CRAIG SILVERMAN: So here’s the correction from The Washington Post: “A November 26th article incorrectly said a Public Enemy song declared 9/11 a joke. The song refers to 9-1-1, the emergency phone number.” What's interesting is the Correction of the Year is again an example of an editor causing the mistake. Now, the writer of the article was actually very upset with what happened, because the correction went around Twitter and went around online and a lot of people were ridiculing her, saying that she didn't know anything about hip-hop and, as it turned out, that it actually wasn't her fault. A copy editor had made the change.
BROOKE GLADSTONE: And weirdly, The Washington Post’s policy is they don't say who made the error. They're quite opaque on this point.
CRAIG SILVERMAN: They do have a policy that states as a collective organization we share the collective blame for our errors.
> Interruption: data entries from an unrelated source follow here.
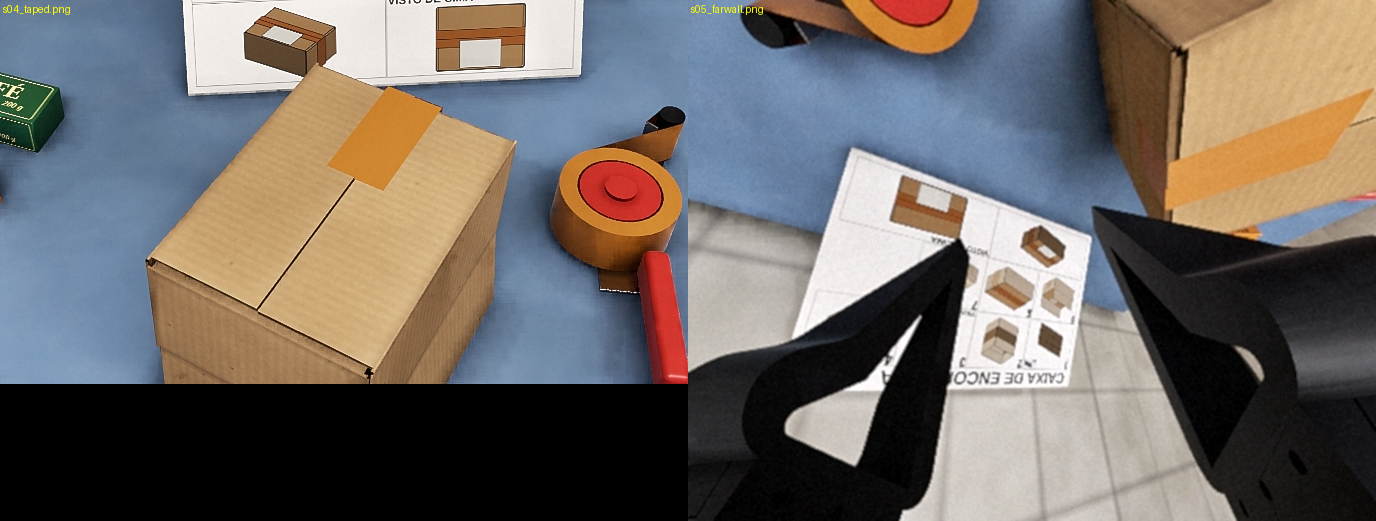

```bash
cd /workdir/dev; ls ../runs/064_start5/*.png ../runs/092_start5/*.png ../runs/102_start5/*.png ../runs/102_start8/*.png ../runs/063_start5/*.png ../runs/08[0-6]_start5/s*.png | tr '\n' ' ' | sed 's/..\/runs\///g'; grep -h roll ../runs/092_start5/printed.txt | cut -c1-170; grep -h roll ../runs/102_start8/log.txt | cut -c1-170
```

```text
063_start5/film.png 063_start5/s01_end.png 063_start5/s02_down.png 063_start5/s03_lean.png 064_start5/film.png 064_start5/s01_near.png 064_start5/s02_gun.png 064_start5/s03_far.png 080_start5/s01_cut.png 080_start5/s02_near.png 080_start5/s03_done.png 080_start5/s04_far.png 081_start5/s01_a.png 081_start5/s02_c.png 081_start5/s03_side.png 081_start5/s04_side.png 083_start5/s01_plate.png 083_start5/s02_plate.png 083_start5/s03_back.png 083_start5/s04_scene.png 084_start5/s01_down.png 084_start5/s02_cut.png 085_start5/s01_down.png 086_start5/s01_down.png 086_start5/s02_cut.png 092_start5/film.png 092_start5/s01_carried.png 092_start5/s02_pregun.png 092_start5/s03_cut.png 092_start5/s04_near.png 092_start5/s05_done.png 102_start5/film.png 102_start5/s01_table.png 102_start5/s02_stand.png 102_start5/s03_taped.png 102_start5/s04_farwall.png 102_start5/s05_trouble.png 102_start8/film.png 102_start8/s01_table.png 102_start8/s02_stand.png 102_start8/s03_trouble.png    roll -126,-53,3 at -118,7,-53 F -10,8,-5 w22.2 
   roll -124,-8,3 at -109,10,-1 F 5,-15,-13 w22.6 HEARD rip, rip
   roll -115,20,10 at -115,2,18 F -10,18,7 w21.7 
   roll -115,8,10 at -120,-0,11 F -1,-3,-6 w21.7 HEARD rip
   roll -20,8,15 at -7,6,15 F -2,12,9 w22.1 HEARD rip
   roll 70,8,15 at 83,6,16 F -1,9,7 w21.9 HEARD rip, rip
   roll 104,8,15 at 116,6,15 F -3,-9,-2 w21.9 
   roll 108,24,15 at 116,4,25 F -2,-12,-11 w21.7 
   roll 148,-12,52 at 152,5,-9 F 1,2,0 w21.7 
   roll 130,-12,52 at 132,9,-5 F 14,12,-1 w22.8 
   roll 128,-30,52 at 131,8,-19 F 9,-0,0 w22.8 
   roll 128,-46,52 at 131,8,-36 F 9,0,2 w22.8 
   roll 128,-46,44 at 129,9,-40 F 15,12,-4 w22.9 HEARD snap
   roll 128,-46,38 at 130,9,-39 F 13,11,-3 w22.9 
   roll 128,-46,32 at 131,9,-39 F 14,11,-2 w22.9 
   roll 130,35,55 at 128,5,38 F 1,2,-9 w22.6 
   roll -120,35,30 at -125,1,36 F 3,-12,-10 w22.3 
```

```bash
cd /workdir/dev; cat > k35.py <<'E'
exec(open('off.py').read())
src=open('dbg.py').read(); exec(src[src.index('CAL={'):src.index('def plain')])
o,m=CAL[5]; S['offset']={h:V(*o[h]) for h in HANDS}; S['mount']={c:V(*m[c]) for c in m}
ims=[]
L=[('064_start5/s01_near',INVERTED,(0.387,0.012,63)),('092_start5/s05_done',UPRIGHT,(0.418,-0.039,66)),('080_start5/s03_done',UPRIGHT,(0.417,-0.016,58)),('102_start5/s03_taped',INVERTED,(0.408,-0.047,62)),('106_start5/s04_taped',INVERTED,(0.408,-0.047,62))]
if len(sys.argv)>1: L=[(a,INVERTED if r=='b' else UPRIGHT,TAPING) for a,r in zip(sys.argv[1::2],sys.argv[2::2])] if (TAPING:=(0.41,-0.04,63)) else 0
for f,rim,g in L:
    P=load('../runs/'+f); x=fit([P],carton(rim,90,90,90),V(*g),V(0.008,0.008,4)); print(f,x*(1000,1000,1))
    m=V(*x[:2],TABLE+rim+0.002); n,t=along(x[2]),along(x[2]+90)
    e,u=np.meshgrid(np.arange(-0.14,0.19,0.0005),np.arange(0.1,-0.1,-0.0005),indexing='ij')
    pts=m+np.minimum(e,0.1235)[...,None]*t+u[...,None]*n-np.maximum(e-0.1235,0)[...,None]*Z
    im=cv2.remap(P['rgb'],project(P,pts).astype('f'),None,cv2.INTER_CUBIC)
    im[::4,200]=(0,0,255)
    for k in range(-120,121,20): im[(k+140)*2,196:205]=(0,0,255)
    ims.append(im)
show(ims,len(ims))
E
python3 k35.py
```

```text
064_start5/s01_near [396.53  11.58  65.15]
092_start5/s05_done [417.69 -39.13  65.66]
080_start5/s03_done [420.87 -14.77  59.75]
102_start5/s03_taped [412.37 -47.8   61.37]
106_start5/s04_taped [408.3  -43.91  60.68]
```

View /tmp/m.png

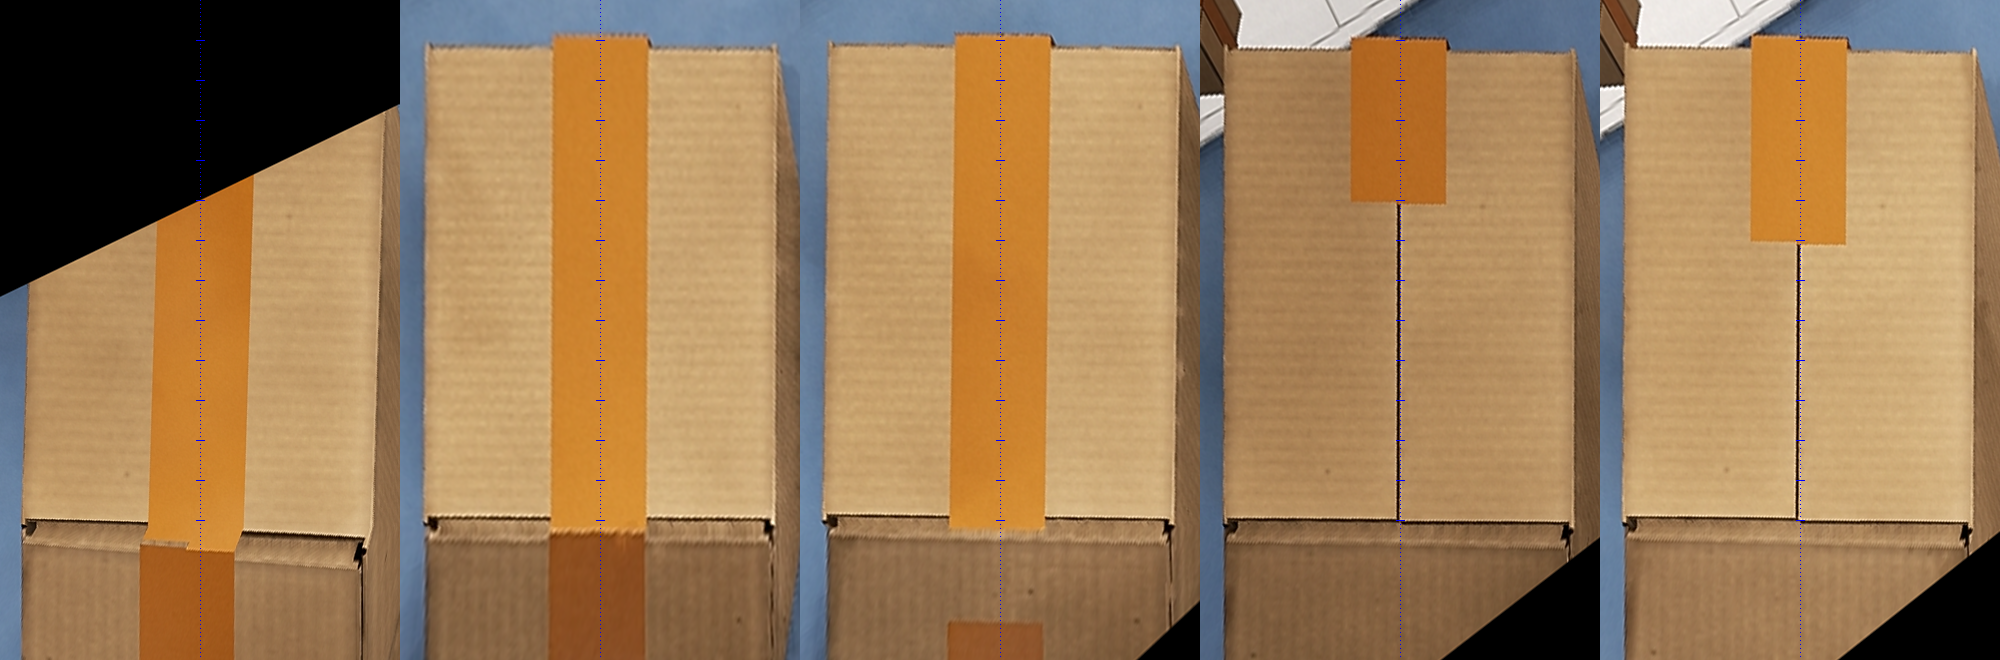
And so, you know, the reporter who is sort of getting mocked for this wrote an article that she tried to have placed in the paper about what it felt like to have been made fun of for an error that wasn't her fault, and the paper rejected that too. [LAUGHS]
BROOKE GLADSTONE: This year’s Apology of the Year is really serious.
CRAIG SILVERMAN: It’s from The Sun, a tabloid in England, and it is a pretty serious apology for some pretty serious accusations. So here’s the Apology of the Year from The Sun: “In a report on May 5th, we claimed that Artur Boruc had brought two girls to the house he shares with partner Sara Mannei and had sex with one of them. We published a picture which we said showed him straightening one of the girls’ hair. We now accept the picture was, in fact, of Boruc and his younger sister Paulina in Poland some years earlier, and that neither did Mr. Boruc invite back nor have sex with either of the girls in our story. We apologize to Mr. Boruc and Ms. Mannei for any embarrassment caused.”
BROOKE GLADSTONE: When writing the corrections, some newspapers take care to repeat every inaccuracy in their correction, but isn't there an argument for not repeating every ill-informed detail so they aren't fixed in the readers’ minds?
CRAIG SILVERMAN: This is one of the great debates of corrections, and it’s to repeat or not to repeat the error. And there are some that are very, very stringent that we absolutely must restate what was incorrect and then provide the correct information, so that anyone who had read the story can remember, oh right, I read that, okay, here’s the correct information. An example of a publication that does that as a rule is The New York Times. Then you have the other school of thought, which is that well, if we restate the error we're just compounding the damage. In some cases, repeating accusations about somebody having sex with girls, a lot of people would read that and say, you know what, it’s kind of like they're sticking the knife in again.
BROOKE GLADSTONE: Obviously, we've only gone through a few of them, and that’s all we have time for, but I don't want to take away your opportunity to give us your personal favorite.
CRAIG SILVERMAN: It’s from The Los Angeles Times, and here’s the correction: “An item in the National Briefing in Sunday’s Section A said a bear wandered into a grocery store in Hayward, Wisconsin on Friday and headed for the beer cooler. It was Thursday.”
BROOKE GLADSTONE: [LAUGHS] But the rest of it’s okay.
CRAIG SILVERMAN: That’s it. You know, he was looking for a beer. What’s your problem?
BROOKE GLADSTONE: Well, I guess that’s a perfect way to end the year. Thank you so much.
CRAIG SILVERMAN: Thank you.
BROOKE GLADSTONE: Craig Silverman is the creator of RegretTheError.com.